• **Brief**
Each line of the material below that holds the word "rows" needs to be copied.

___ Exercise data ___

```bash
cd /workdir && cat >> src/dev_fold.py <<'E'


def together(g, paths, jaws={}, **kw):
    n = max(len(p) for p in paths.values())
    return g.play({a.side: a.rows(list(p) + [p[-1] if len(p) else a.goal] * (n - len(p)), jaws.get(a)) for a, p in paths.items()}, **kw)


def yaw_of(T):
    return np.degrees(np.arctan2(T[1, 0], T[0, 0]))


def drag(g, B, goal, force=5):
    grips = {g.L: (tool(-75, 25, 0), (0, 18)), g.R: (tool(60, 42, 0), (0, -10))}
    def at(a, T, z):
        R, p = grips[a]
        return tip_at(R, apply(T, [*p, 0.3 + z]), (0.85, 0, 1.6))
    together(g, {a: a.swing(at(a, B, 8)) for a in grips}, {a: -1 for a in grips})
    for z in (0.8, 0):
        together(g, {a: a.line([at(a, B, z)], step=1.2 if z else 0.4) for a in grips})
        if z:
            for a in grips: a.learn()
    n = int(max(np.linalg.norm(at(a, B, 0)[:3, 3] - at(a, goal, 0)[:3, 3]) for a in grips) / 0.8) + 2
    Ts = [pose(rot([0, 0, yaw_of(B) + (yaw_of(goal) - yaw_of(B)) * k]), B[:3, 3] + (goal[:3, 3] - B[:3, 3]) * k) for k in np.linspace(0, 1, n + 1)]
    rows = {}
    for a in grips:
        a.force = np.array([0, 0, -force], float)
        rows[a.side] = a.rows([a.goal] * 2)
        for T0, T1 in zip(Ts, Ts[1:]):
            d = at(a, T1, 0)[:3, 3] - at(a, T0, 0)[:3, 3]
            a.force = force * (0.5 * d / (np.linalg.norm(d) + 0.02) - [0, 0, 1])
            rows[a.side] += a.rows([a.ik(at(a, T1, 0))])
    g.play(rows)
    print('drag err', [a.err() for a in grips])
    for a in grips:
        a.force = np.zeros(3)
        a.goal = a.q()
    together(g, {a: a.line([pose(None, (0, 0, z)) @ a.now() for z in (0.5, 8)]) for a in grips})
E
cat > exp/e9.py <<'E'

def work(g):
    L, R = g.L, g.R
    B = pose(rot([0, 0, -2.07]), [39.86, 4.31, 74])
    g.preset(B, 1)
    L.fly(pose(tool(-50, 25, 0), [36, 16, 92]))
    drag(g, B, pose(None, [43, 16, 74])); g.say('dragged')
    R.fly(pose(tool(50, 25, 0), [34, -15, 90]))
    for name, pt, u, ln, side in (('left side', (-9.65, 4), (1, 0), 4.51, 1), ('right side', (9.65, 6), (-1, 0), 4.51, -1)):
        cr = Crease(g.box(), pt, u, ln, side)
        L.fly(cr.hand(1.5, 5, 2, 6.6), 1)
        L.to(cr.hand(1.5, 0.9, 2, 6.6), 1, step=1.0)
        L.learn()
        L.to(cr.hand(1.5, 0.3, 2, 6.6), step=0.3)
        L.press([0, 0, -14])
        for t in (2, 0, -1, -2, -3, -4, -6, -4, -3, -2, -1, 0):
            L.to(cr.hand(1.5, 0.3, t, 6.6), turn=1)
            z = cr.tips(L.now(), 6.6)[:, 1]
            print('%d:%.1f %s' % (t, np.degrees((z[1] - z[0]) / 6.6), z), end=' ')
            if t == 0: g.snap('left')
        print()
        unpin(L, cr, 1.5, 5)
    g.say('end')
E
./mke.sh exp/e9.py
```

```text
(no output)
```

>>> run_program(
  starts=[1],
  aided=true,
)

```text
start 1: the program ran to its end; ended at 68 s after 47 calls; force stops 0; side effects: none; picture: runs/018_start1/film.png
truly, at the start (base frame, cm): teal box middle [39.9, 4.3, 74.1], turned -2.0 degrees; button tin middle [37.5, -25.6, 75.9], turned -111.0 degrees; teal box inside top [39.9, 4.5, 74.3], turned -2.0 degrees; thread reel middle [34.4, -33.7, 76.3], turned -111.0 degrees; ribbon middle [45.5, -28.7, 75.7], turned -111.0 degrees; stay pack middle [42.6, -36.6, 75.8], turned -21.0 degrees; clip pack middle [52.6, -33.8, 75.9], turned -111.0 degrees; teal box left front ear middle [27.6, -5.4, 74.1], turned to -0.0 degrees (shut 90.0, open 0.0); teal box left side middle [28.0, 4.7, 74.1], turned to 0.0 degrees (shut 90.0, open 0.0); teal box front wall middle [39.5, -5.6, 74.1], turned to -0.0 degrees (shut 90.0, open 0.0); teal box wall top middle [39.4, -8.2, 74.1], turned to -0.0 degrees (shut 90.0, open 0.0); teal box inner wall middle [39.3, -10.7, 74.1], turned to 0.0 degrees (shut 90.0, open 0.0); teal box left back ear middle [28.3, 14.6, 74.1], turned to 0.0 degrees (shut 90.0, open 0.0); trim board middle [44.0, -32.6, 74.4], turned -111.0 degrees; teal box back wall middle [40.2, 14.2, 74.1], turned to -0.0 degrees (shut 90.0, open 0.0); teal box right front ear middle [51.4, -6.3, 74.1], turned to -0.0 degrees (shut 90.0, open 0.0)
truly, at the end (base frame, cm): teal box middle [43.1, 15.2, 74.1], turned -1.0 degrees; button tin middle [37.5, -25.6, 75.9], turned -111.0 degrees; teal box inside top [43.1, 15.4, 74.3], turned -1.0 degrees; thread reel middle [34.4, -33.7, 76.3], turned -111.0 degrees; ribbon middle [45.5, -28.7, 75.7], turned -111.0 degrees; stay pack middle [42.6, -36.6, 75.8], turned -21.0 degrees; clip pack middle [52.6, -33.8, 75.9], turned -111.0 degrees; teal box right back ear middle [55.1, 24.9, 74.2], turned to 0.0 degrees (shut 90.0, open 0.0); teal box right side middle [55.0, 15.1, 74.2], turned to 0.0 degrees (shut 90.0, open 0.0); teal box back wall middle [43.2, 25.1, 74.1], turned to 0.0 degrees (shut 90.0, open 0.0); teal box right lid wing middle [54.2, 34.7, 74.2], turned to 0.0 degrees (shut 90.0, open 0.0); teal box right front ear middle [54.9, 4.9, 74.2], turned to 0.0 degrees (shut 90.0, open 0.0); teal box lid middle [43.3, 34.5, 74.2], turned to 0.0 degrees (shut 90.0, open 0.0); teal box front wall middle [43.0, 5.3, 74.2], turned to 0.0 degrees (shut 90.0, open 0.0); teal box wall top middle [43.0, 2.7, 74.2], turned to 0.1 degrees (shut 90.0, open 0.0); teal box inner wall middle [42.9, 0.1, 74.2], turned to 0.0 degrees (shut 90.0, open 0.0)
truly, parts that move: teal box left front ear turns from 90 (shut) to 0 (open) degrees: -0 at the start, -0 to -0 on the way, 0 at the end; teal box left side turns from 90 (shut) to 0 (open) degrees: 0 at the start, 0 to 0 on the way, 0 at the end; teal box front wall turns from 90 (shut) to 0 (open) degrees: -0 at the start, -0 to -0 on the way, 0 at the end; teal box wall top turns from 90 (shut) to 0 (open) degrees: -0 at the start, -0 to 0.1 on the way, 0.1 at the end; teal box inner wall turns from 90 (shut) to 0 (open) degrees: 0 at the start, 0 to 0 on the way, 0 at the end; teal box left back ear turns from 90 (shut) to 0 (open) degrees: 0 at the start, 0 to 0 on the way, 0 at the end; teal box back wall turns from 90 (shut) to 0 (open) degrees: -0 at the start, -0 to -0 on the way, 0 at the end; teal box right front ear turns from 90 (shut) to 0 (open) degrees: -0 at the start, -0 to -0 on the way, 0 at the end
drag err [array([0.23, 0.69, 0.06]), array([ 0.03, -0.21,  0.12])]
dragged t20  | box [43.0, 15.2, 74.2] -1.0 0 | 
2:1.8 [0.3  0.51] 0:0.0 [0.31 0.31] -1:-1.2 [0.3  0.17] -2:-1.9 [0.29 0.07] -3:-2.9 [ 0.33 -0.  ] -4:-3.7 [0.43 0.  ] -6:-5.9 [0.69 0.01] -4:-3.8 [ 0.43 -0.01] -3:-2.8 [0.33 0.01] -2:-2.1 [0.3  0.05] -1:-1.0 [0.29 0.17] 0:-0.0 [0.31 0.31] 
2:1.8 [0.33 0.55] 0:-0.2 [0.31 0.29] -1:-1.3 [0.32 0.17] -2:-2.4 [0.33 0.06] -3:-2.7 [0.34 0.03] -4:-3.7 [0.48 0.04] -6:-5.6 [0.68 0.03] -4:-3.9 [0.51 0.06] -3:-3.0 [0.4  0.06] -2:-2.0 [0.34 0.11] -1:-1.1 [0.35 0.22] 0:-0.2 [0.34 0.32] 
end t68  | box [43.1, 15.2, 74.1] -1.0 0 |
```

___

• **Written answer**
    return g.play({a.side: a.rows(list(p) + [p[-1] if len(p) else a.goal] * (n - len(p)), jaws.get(a)) for a, p in paths.items()}, **kw)
    rows = {}
        rows[a.side] = a.rows([a.goal] * 2)
            rows[a.side] += a.rows([a.ik(at(a, T1, 0))])
    g.play(rows)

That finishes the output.